O que eu escrevo é sobre e para diferentes figuras,
diferentes Andiaras
(uma tão destoante da outra!)
e diferentes “alguéns”, tão variados nas suas formas de ser.
Certo? Errado? Bom? Mau?
Apenas definições e convenções?
Ser o que se é, com suas dores, delícias
e jeitos múltiplos:
tente.
Ainda assim terá
(e sempre será)
autenticidade em sua essência.

17 julho 2009

O começo do Fim

Os pais de Rafa tiravam uma sesta no seu quarto. O irmão dela havia saído para jogar fliperama no centro da pequena praia. Estavam enfim sozinhas no seu quarto. Manu deitada no beliche de cima e ela no de baixo. Rafa saiu do quarto, voltou em cerca de 5 minutos sorrindo. Passou pela porta e a trancou.

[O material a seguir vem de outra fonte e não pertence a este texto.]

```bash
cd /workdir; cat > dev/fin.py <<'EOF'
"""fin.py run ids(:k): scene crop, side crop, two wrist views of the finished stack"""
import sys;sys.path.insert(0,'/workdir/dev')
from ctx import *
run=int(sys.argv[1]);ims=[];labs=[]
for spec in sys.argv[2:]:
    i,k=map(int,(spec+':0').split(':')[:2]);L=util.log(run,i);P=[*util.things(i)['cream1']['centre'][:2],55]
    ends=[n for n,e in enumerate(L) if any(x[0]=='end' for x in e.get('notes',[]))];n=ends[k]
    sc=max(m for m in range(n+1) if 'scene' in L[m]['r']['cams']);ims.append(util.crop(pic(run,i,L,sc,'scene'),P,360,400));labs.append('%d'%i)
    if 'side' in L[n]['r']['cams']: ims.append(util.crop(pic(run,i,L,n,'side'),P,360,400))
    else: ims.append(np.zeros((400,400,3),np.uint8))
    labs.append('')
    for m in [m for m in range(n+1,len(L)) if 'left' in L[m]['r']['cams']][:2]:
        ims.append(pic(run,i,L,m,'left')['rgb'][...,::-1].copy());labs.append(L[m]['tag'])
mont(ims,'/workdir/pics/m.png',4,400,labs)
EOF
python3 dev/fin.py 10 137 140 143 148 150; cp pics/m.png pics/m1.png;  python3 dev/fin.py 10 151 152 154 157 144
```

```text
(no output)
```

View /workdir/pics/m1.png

- Desce aqui - falou deitando-se na cama de baixo novamente.
Manu deitou ao seu lado.
- Estamos sozinhas - beijou -a.
- Eu queria perguntar uma coisa para você... - disse dando mais um beijo.
Rafa tinha a impressão que se a beijasse mais algumas vezes faria com que o seu pedido fosse visto de uma maneira mais tranquila.

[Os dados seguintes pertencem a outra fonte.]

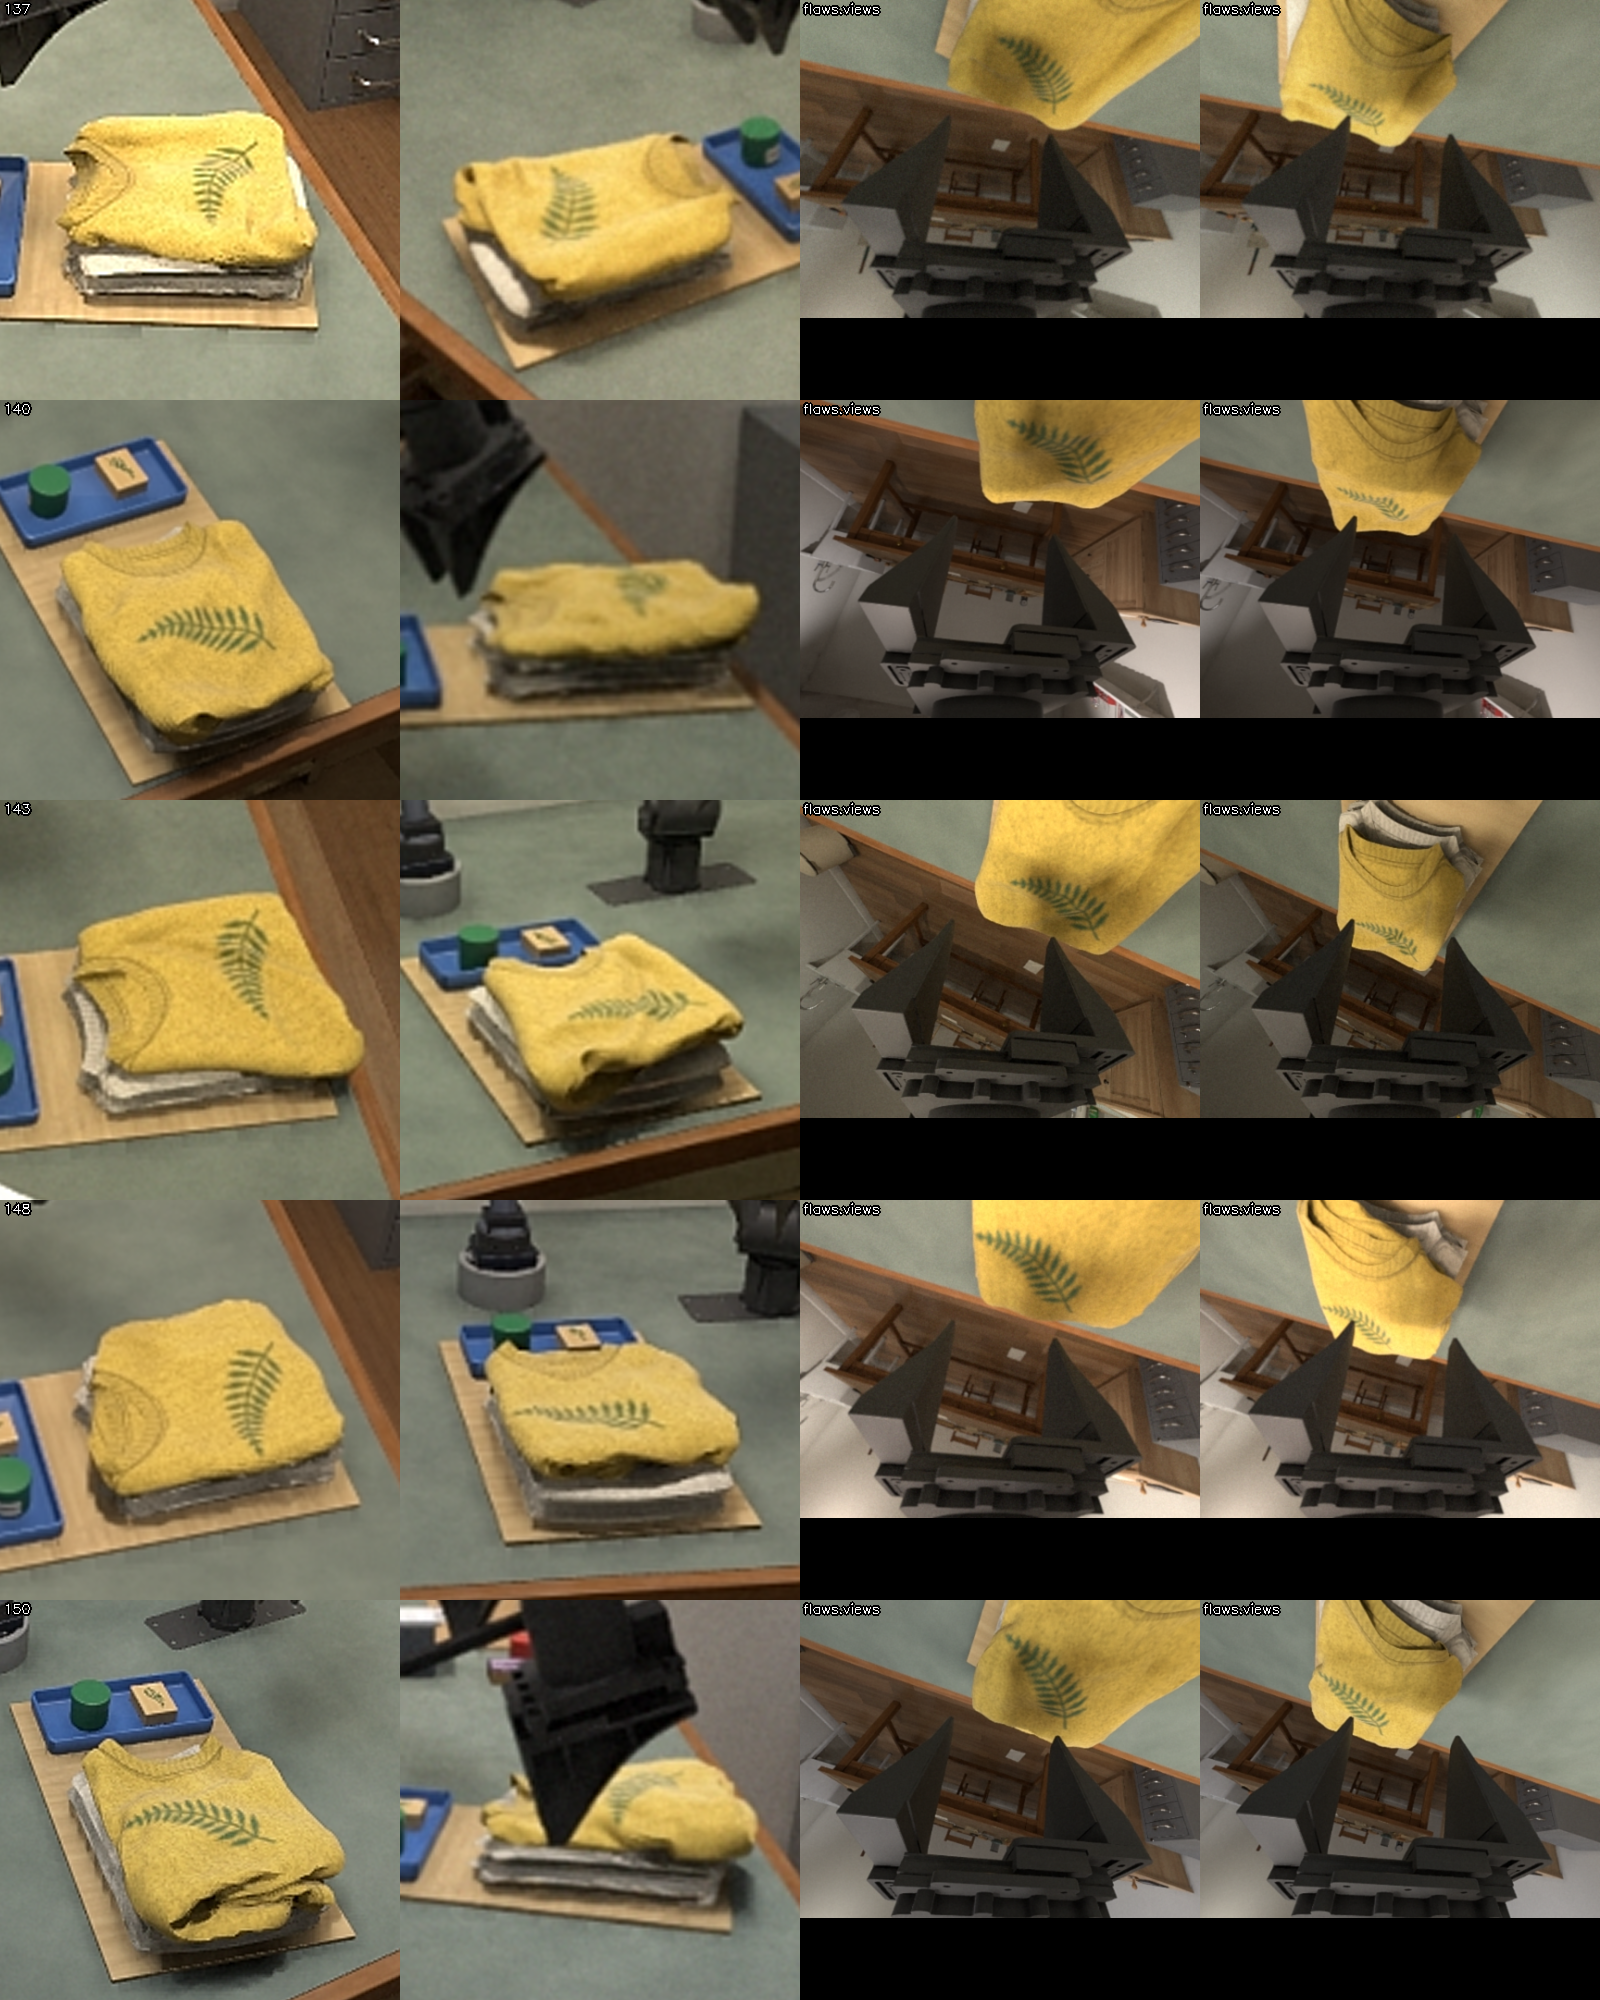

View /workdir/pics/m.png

- Pergunta depois - se virou ficando por cima dela. Beijou seu pescoço, descendo pelo seu colo.
- Vem cá - segurou levemente sua cabeça fazendo com que seus olhos ficassem na mesma altura - É sério, queria muito falar com você.

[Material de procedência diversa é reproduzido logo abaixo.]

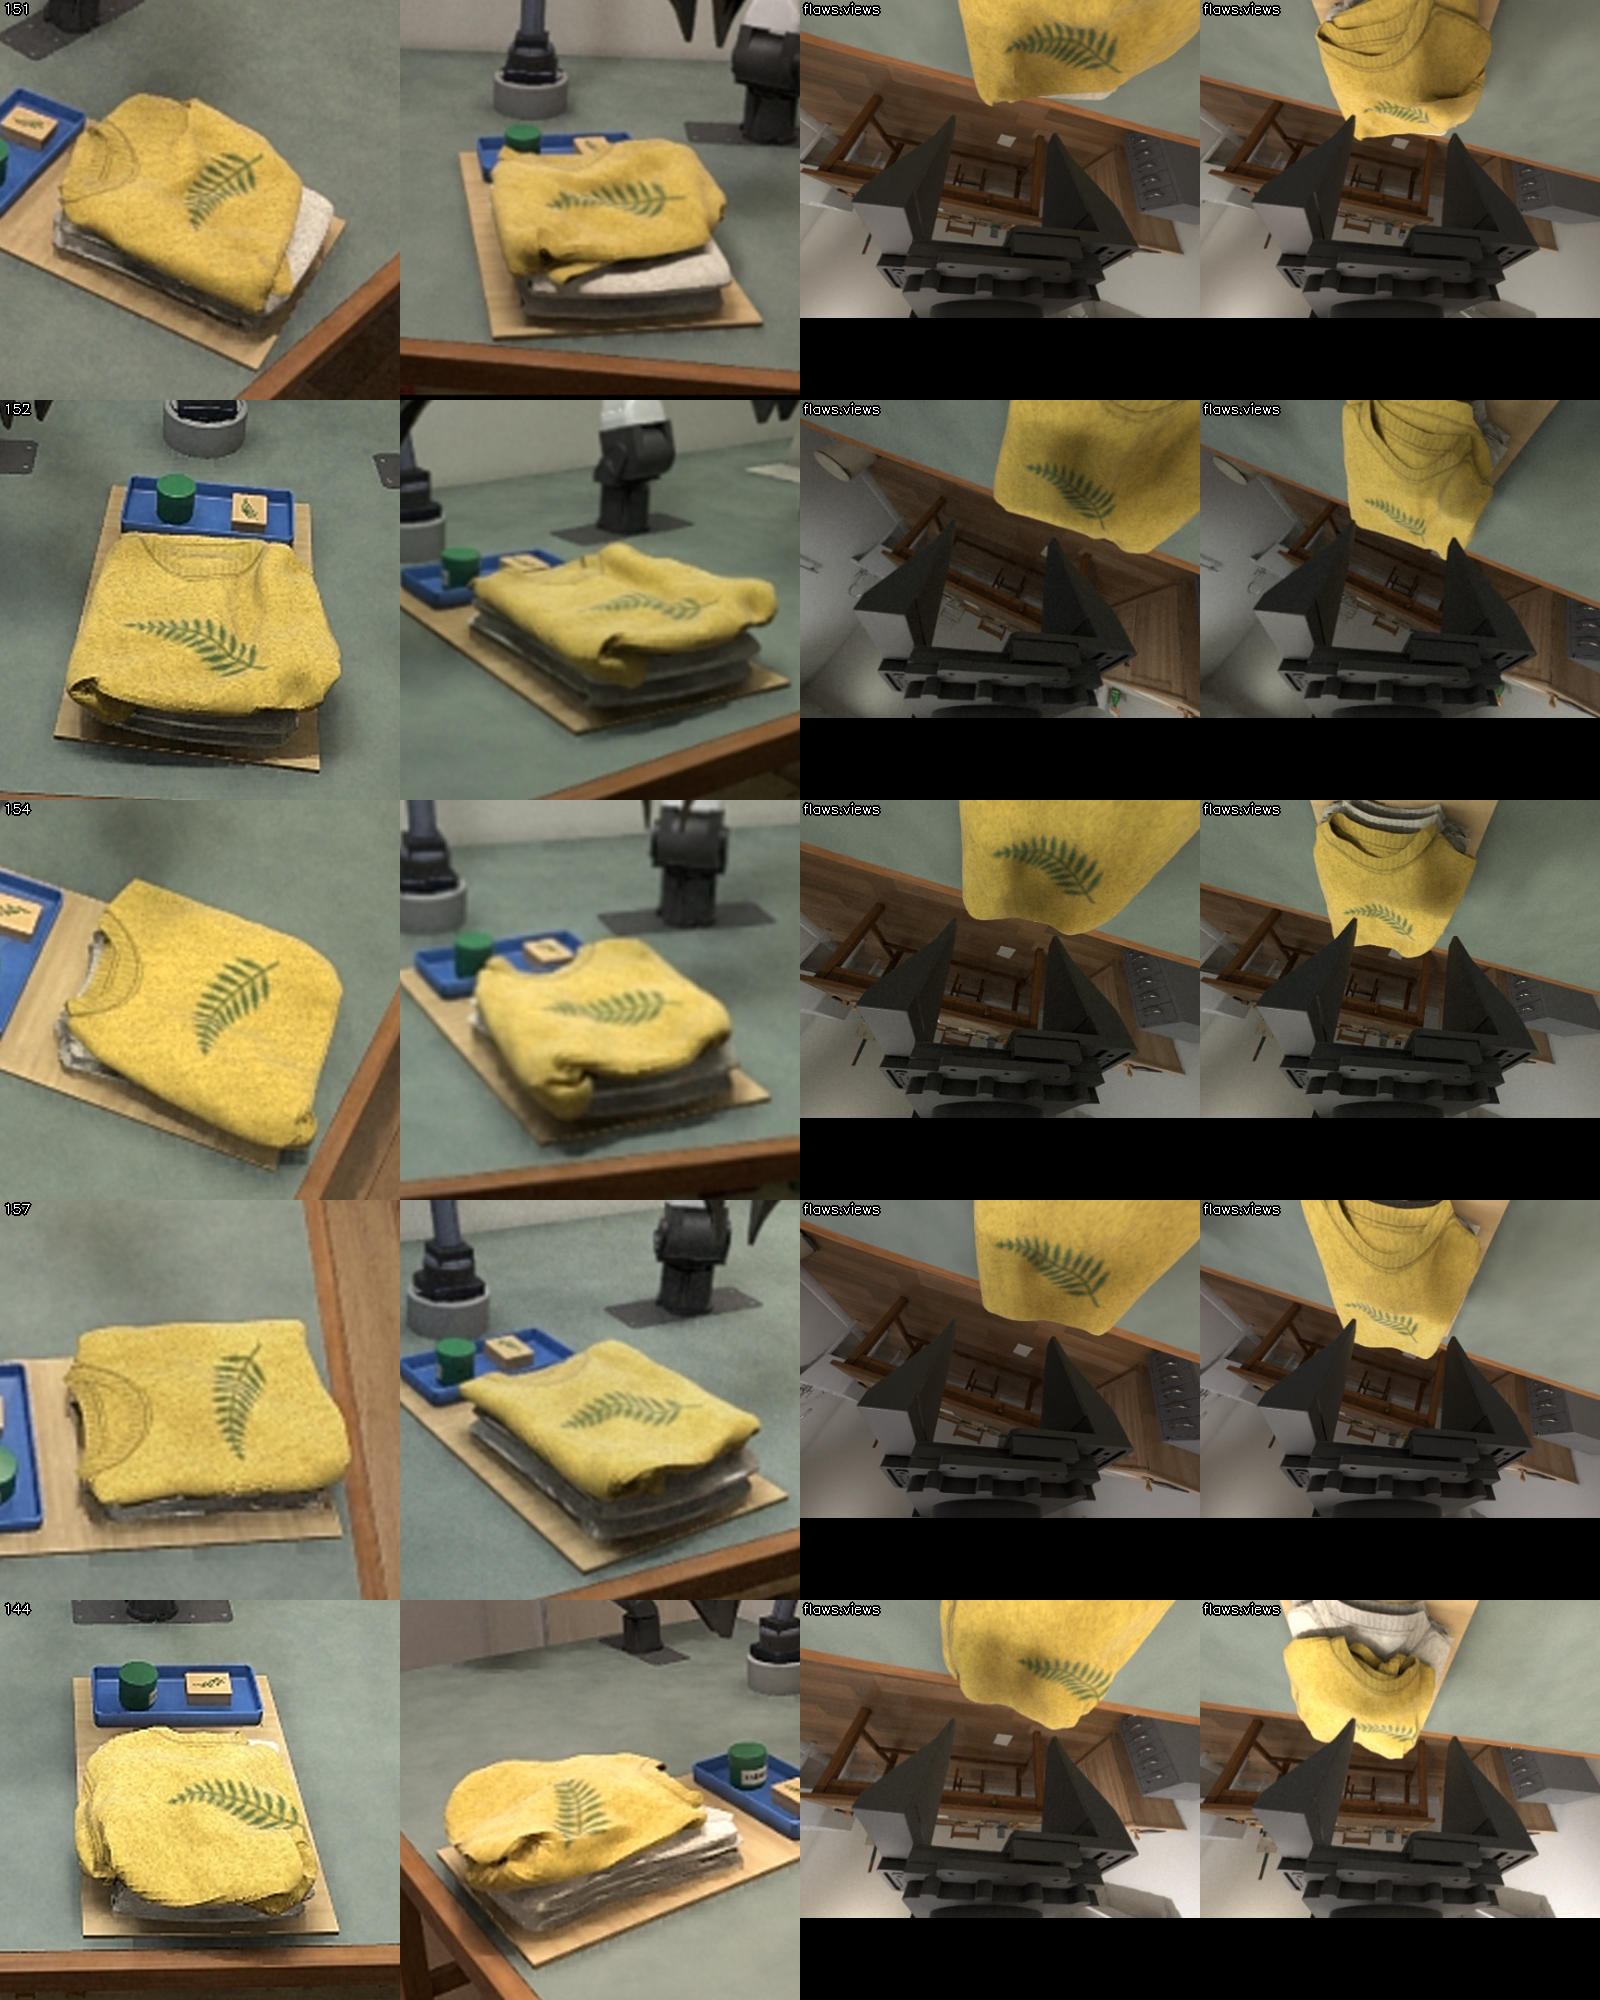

Cada vez que Rafa pensava nesse assunto sua barriga congelava. Sentia a ponta dos seus dedos ficarem frias também e seu coração bater forte. Queria falar isso de uma vez, simplesmente falar e pronto. Mas tinha medo. Era um passo muito grande para as duas. Pra ela era algo tão importante que fora justamente por isso que demorara tanto tempo para falar. Mas tinha medo. Na verdade talvez fosse o medo, ele sozinho, puro e cru, que a fizera com que não falasse isso antes. Esse medo que a consumia. E se ela simplesmente dissesse que não? Estaria pondo seu relacionamento no lixo por um capricho. Mas seria capricho seu pedido? Não estava mais do que na hora disso acontecer?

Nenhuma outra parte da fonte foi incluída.